I never stopped wanting to fit in. I went to art school thinking if I were around other dedicated weirdo’s, I would have to fit in. Even then, taking a semester off to recover from the effects of an abusive relationship made me an outsider. I looked to those who seemed to understand in bands and started booking concerts. I continued to make myself different from my peers while simultaneously looking for acceptance. Activism became just as important as art. I became sexually liberated meanwhile rumors being spread about me because apparently someone’s boyfriend found me attractive. I hated this. I hated that even where I should have been accepted, I still wasn’t. Things started to grow and shift for me and I never really found what I was looking for. So I moved to Los Angeles to find it and soon after fell into a group of hipsters who loved their businesses, their music, their parties and their gossip. Everyone looked like they belonged in a Killers music video and had “ins” on the hottest rooftop and Hollywood hills parties around. I had one serious boyfriend most of the time I was in that group, and when going through that breakup, a rumor was of course spread about me in relation to someone else from that group who was also going through a breakup.

Why was this continuing to happen? I hadn’t done anything. I was more than disappointed, I was pissed the fuck off. Why was I continuing to try to sit at the cool kids table when the cool kids always seemed threatened by me that they had to take me down one rumor at a time? So I threw it all away and started taking sideways glances at the really strange: Burning Man. I had read about it when I was 16 in a book called “The Lost Soul Companion” and knew some day I’d end up there. The burners I met in LA I never fell into but I identified with the weirdness. At the same time, I was giving up on acting and transitioning into documentary filmmaking and photography. I was moving away from things that didn’t make me feel good and lining myself up with my integrity and my long-term purpose, which was to make change. I knew I was put on this earth for a great purpose, something that could enact lasting change, else why would I have been in the gym of facing adversity just for being different since I was in elementary school?

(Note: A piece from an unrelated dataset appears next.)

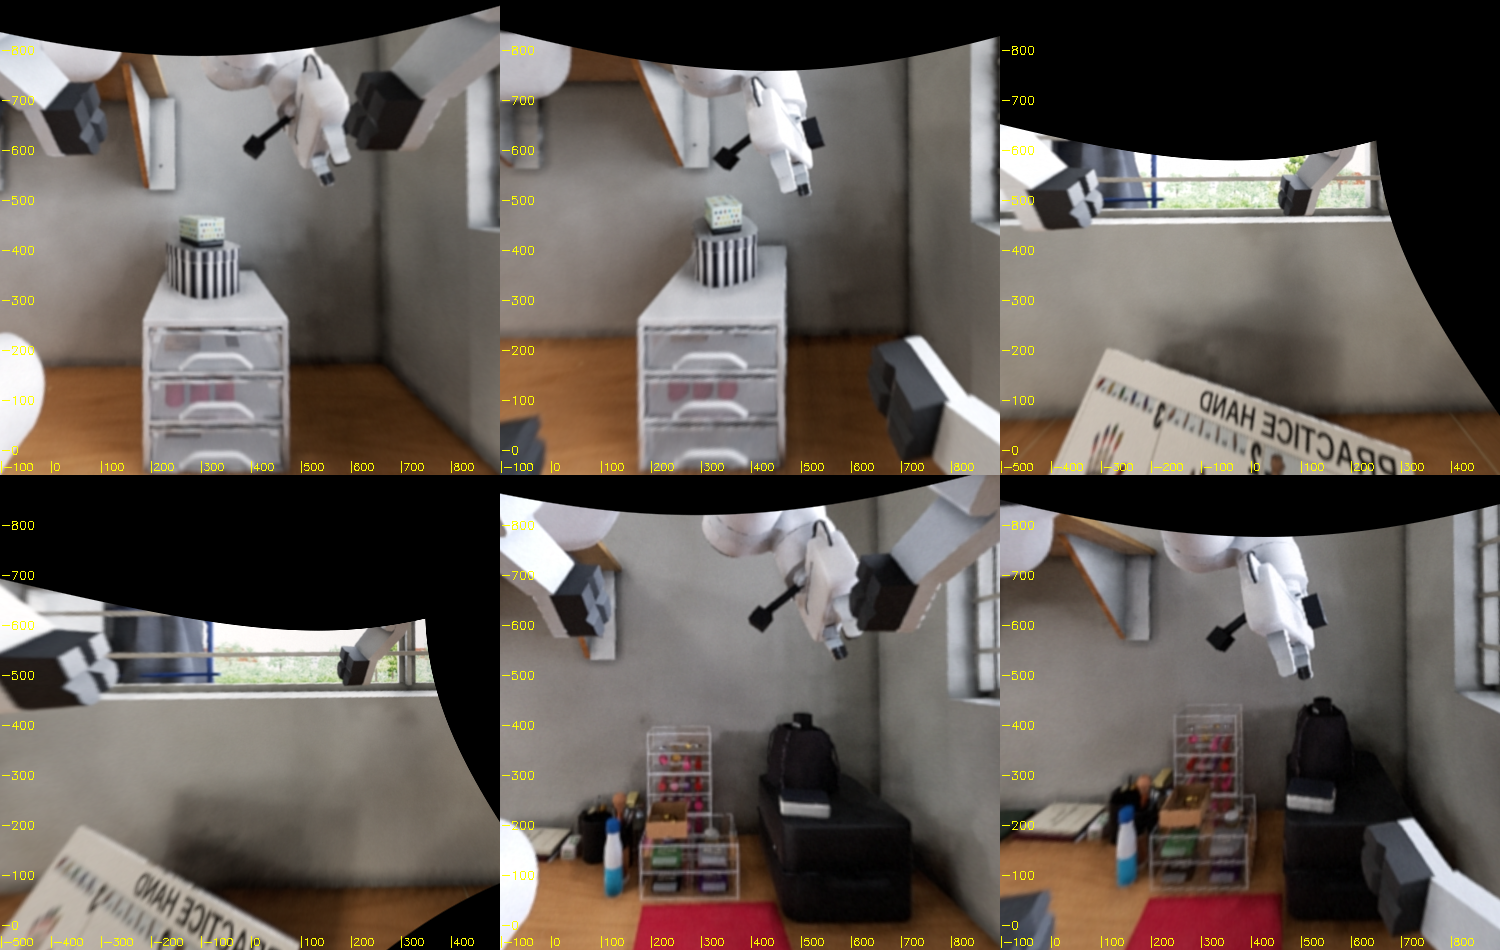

Soon after moving to NYC, I found my family, my fellow weirdo’s who I would run into over and over again all over the world. I found the people who had the same outlook – to stay sensitive, to stay alive, to stay present and true to your own work. I could finally be myself and be accepted and in these pursuits and doing this kriya I realized that is all I have ever wanted, and was the number one thing that was holding me back. If I revealed who I truly am, to myself and to the world, all that I am capable of by finishing something and putting it out there, I would have to own up to that work as mine and put myself in a position of being criticized, of being made fun of, of being told that I can’t and that I shouldn’t. Fact of the matter is, everyone has been telling me “you have to,” “you can do this,” and faith that what I do is going to be great and I’m capable of everything.

I realized as the snot was pouring down onto my yoga mat, and I was letting out deep moans like an elephant giving birth, that I had allowed those kids to control my life. I had taken what they had said to me personally because somehow, in some ways, I still believed them. They planted a seed that I watered for years and years to come. The seed grew into patterns of self-destruction from the fear of being found out, of being invalidated, of being told no, of being told I can’t. I became my own worst bully and the person I realized I was disappointed in the most, was myself, for listening to and believing a bunch of kids who didn’t know anything.

Today is only day two of this seven-day process. Let’s see what happens tomorrow.